This PR makes several subtle changes to one of the most fundamental methods of OUSD. While I think all of these changes are in the direction of simplicity and correctness, it certainly behoves us to think this PR through.
Rounding
The old method "rounded up" the rebase ratio, making rebasing accounts having tiny amounts more than they would otherwise have. (The actual division operation rounded down, but since a smaller rebasingCreditsPerToken is more money, this was effectively rounding up the balances.) The size of this error was small - adding a billion billion dollars to the contract would result in being off by a dollar. The size of the error would increase as OUSD earns yield though
Because of this rounding error OUSD's totalSupply would almost always be set to a value greater than what the vault sent it.
This rounding error also means that if a rebase came in near the MAX_SUPPLY, the rounding error would push the recorded supply over MAX_SUPPLY.
I've change the rounding to effectively round the rebase ratio down.
I went for a simple approach here on the rounding - just adding "1". This is technically incorrect in the super rare case when it the numbers would actually get the right answer. I'm open for discussion on this. I've not updated the two tests that this causes to fail.
Total Supply Calculation
There's roughly three properties we'd like the new total supply to have:
Because of rounding errors we basically can't have all three( outside of a 1/1e20? chance that the numbers for an update match). We have to pick our tradeoff.
The previous code matched the total supply to the sum of accounts, which because of rounding was almost always be higher than the passed in value. This gave us one property, sum matching, but at the cost of too much OUSD and yield calculations being slightly off. Suppose the vault looks at OUSD, sees a 10 dollar supply, records a $2 yield, and sets supply to $12. If the OUSD contract actually sets the supply to $13. The next time the vault checks for yield, it's going to undercount the yield by $1.

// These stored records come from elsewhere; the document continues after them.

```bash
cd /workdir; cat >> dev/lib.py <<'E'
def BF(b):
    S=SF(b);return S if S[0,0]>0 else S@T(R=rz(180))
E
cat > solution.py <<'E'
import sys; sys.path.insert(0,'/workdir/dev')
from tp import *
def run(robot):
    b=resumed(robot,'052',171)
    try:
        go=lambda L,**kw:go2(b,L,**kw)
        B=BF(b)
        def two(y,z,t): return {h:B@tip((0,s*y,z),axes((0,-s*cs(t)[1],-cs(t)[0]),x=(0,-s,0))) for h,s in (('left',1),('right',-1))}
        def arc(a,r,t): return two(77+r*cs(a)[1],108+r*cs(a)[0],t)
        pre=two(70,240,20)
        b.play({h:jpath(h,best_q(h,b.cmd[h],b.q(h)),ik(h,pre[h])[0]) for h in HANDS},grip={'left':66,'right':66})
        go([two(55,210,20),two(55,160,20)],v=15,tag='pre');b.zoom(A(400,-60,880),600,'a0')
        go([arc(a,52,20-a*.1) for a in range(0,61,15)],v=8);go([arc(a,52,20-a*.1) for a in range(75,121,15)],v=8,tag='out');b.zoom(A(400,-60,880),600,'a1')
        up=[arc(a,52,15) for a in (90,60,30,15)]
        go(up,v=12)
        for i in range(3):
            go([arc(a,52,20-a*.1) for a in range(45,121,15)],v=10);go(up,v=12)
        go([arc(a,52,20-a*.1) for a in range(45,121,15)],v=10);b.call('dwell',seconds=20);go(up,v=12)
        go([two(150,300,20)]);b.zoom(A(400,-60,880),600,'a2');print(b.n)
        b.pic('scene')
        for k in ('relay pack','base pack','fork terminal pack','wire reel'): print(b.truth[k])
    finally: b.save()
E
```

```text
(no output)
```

I've chosen to set the totalSupply to the exact value passed in. This ensures that all yield calculations are exactly correct. Because we are now rounding down rebasing ratios, this is always at or over the sum of all accounts, meaning all coins are fully backed. It does however mean that the sum of all OUSD account balances won't precisely match.
MAX_SUPPLY
Changing our rounding direction has fixed it so that we no longer go over MAX_SUPPLY.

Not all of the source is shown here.